On Sep 6, 2013, at 12:47 PM, Simon Peyton-Jones <simo...@microsoft.com> wrote:

> 
> So
> 
> * for newtypes
>       newtype N a = MkN <rep-ty> 
>  the coercion is between (N a) and its representation type <rep_ty>.
>  The coercion is allowed if the data constructor MkN is in scope
> 
> * for data types (T a), the coercion is between (T a) and (T b),
>  The coercion is allowed if the roles allow it.
> 
> The two are handled quite differently.

This makes me say "Yikes!"

I've always lived under the impression that changing the word "newtype" to 
"data" should have exactly 0 effect on the compile-time behavior of Haskell 
programs. Yet, you're proposing that

> module Foo (T) where   -- MkT is *not* exported
>
> newtype T a = MkT [a]

is different from the same with "newtype" replaced with "data". To wit, in the 
"data" version, the instance (Coercible a b => Coercible (T a) (T b)) would 
exist, but this would not be derivable in the "newtype" version. Right?

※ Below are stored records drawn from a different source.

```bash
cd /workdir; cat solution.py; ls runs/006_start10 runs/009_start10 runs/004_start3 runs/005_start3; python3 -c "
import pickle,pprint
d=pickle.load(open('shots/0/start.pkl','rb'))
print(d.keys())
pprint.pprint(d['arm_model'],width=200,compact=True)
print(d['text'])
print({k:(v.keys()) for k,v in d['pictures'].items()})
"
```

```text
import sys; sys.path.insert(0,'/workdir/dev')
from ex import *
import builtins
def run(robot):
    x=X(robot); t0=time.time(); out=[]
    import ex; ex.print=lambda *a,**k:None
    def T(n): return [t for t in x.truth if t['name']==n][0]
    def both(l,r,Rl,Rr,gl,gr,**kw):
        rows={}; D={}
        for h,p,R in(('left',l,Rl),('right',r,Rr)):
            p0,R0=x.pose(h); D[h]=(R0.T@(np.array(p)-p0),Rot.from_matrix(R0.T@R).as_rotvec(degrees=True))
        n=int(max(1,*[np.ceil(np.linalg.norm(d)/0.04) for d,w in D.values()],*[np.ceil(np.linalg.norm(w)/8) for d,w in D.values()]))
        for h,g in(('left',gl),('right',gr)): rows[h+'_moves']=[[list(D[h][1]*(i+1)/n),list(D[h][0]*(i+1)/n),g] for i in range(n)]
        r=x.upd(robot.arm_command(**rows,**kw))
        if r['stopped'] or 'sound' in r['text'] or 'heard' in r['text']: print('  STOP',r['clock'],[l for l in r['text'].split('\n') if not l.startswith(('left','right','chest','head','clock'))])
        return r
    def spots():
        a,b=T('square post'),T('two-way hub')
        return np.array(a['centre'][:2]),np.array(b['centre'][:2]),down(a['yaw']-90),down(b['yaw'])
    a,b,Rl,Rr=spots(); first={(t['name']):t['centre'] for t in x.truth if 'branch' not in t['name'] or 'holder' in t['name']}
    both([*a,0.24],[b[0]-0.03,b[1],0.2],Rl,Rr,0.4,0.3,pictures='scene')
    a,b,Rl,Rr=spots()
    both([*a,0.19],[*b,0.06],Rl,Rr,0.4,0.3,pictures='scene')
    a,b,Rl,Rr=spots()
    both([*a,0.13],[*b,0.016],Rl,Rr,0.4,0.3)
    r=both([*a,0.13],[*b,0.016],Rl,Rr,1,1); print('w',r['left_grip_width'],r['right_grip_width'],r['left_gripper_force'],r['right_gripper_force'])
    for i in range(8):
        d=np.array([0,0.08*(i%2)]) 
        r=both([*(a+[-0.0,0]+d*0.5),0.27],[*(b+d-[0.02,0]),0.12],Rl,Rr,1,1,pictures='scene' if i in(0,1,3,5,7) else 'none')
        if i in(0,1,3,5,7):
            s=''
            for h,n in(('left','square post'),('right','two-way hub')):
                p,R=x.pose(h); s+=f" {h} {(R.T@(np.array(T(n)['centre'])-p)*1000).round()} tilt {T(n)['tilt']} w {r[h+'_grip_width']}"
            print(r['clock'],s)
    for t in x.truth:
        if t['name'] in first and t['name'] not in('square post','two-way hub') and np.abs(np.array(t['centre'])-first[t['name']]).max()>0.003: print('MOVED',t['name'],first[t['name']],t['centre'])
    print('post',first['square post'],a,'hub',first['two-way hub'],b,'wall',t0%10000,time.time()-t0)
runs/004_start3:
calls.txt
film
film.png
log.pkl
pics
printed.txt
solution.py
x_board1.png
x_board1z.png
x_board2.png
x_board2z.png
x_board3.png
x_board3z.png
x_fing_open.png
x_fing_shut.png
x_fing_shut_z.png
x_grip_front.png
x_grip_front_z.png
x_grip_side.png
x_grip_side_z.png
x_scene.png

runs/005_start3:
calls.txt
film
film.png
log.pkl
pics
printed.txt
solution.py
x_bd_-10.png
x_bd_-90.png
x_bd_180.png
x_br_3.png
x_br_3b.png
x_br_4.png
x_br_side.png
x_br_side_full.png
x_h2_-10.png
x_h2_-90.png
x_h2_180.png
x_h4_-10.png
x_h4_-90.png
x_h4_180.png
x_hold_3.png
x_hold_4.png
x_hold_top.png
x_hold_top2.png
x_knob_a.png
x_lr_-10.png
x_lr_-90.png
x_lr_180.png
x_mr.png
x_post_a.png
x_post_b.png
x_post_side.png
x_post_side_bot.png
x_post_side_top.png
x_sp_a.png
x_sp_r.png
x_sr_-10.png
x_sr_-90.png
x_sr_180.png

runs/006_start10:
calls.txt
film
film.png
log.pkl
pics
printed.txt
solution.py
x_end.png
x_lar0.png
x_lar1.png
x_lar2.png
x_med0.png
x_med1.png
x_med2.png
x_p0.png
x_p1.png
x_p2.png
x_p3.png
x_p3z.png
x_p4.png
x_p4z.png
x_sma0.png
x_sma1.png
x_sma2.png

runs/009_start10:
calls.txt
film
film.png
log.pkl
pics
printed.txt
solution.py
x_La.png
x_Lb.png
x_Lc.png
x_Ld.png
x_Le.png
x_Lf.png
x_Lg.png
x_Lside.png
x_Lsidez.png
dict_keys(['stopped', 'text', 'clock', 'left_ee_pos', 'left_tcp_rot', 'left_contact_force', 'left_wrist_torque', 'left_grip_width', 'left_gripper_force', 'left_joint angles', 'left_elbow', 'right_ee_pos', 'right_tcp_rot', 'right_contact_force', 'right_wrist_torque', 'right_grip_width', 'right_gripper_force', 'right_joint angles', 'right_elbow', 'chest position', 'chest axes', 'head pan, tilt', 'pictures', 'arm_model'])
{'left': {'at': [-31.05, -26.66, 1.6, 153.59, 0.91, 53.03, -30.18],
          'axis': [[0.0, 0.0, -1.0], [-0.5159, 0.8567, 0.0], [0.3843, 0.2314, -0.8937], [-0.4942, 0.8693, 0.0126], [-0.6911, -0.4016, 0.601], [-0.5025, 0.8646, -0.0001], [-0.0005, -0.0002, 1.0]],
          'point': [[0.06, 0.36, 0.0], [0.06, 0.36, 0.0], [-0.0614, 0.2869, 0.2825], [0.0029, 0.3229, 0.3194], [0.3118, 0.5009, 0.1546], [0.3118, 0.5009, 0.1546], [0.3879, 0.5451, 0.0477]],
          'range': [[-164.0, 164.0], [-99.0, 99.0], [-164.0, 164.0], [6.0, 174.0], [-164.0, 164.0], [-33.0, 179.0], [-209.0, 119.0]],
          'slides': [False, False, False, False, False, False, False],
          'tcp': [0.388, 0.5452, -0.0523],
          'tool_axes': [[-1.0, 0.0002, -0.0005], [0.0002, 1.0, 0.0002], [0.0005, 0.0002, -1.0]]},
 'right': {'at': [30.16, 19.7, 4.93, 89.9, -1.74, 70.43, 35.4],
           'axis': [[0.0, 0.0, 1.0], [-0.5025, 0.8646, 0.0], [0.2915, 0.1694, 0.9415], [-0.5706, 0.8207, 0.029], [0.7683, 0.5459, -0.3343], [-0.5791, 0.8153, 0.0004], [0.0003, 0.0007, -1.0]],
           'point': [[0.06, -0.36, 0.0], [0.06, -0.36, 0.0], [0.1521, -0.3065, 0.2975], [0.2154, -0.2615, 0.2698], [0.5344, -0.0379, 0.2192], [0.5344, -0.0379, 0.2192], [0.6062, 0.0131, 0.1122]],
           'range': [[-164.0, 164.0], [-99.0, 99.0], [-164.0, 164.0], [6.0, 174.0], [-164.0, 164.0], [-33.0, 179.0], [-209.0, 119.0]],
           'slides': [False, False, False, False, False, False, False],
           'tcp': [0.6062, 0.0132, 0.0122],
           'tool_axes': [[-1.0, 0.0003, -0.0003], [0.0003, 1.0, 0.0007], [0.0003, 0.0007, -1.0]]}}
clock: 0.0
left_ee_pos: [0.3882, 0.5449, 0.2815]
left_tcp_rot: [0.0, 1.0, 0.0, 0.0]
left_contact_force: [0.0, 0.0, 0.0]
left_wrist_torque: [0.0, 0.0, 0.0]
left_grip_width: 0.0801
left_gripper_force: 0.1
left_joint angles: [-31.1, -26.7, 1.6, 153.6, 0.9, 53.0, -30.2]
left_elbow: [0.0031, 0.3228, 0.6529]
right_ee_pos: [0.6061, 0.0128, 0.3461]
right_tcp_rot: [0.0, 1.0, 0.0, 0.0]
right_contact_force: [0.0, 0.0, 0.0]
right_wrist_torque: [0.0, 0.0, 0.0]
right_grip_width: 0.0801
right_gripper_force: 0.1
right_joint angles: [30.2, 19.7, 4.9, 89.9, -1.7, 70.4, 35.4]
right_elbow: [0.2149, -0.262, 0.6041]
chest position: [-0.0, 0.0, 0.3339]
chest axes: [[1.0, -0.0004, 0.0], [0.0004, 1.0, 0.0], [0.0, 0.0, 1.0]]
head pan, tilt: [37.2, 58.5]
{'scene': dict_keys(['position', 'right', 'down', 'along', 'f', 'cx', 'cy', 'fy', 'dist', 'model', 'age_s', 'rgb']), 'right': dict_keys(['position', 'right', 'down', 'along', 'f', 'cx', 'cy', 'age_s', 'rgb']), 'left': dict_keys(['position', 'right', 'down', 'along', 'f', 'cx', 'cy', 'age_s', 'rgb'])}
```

A related issue is that, even with roles, I don't think 
GeneralizedNewtypeDeriving (GND) is in the Safe Haskell subset because it can 
break abstraction barriers -- you can use GND even when a newtype's constructor 
is not in scope. The above proposal for coercions will have the same problem.

What to do? Map should certainly not export its constructor(s). Yet, we want 
(Coercible a b => Coercible (Map x a) (Map x b)). It seems that the writer of 
Map would have to explicitly export this instance. This goes at odds with the 
idea of "there aren't any instances of Coercible, really", but otherwise I have 
a hard time seeing how this would all work.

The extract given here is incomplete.